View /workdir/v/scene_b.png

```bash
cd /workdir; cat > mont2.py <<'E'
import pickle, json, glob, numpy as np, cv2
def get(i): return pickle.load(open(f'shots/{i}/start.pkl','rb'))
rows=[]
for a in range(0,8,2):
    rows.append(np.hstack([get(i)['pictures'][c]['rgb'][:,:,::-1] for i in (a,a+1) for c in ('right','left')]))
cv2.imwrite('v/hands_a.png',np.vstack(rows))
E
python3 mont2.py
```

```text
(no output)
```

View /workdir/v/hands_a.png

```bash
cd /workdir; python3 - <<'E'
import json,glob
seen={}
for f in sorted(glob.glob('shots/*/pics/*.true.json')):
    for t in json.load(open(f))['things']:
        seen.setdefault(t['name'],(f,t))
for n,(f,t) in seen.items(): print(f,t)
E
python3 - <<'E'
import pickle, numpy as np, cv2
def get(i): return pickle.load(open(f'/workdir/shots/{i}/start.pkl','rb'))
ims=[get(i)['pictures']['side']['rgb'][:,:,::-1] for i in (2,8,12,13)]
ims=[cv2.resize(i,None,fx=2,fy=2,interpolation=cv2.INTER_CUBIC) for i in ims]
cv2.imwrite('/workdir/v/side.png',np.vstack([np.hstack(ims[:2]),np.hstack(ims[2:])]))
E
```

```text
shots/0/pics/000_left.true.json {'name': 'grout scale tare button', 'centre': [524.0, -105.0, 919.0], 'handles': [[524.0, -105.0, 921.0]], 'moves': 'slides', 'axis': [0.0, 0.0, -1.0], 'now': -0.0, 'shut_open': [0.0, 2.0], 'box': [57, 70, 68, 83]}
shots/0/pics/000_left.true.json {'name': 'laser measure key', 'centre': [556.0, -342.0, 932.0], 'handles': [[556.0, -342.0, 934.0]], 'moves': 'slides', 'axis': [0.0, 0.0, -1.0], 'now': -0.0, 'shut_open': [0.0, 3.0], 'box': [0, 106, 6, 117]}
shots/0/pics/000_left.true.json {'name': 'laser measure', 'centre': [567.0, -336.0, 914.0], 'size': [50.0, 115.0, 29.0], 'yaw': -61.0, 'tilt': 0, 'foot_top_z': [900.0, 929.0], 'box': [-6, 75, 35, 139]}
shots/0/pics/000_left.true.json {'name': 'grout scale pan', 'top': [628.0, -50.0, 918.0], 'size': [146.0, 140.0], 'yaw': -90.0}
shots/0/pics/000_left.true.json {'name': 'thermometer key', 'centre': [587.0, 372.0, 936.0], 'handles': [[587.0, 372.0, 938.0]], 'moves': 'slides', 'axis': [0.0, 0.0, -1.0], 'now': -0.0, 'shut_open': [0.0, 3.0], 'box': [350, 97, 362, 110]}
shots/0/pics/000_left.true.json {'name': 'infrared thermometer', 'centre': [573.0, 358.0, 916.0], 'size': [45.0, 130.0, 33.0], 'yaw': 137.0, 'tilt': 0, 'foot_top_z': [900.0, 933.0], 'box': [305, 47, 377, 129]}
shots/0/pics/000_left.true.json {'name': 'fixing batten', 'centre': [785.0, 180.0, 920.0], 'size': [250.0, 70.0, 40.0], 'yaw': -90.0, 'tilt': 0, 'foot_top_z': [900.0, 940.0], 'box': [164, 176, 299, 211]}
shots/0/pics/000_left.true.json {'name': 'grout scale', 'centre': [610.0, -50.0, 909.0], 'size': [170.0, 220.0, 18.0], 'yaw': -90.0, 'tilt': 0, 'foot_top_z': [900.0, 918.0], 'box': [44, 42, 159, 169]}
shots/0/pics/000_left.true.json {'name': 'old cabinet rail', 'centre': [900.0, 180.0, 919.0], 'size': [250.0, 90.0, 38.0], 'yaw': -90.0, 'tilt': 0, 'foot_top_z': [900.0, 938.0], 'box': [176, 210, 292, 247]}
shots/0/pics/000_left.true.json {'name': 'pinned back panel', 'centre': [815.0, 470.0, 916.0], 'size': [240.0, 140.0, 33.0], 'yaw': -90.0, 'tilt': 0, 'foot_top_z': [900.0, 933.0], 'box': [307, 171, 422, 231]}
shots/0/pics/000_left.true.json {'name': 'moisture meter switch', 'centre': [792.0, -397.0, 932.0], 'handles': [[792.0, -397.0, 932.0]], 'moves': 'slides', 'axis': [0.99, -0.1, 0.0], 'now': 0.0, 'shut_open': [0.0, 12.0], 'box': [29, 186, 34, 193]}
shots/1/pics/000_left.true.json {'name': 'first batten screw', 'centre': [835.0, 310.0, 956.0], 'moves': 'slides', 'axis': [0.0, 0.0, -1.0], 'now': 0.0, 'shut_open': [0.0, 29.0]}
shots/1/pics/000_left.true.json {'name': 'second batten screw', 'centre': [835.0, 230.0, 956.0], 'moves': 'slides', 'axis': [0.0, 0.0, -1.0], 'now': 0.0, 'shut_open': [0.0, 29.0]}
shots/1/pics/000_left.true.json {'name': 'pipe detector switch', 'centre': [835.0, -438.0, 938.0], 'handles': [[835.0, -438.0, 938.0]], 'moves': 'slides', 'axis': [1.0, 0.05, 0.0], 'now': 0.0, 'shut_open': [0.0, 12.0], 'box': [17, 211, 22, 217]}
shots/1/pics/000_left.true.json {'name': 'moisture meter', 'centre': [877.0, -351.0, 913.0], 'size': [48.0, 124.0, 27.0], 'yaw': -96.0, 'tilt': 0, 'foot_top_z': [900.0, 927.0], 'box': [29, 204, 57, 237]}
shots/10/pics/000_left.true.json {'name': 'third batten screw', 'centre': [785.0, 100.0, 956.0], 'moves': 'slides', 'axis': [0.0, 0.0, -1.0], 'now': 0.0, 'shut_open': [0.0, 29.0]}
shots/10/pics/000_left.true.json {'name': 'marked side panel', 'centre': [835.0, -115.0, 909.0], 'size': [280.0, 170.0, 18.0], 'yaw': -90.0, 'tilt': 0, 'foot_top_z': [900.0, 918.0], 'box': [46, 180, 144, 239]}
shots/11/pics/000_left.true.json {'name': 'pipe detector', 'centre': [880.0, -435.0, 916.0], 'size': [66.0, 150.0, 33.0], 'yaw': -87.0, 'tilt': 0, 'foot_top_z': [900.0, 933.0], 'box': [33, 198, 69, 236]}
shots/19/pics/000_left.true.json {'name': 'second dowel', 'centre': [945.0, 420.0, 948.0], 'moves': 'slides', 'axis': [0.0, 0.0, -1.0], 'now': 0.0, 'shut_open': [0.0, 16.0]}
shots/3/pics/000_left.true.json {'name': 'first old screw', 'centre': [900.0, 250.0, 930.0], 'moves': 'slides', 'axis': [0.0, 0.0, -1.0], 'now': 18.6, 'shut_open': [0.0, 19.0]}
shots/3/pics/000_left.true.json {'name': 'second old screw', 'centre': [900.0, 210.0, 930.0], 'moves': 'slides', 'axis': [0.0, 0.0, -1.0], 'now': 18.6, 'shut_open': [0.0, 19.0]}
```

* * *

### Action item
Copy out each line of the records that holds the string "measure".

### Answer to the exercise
shots/0/pics/000_left.true.json {'name': 'laser measure key', 'centre': [556.0, -342.0, 932.0], 'handles': [[556.0, -342.0, 934.0]], 'moves': 'slides', 'axis': [0.0, 0.0, -1.0], 'now': -0.0, 'shut_open': [0.0, 3.0], 'box': [0, 106, 6, 117]}
shots/0/pics/000_left.true.json {'name': 'laser measure', 'centre': [567.0, -336.0, 914.0], 'size': [50.0, 115.0, 29.0], 'yaw': -61.0, 'tilt': 0, 'foot_top_z': [900.0, 929.0], 'box': [-6, 75, 35, 139]}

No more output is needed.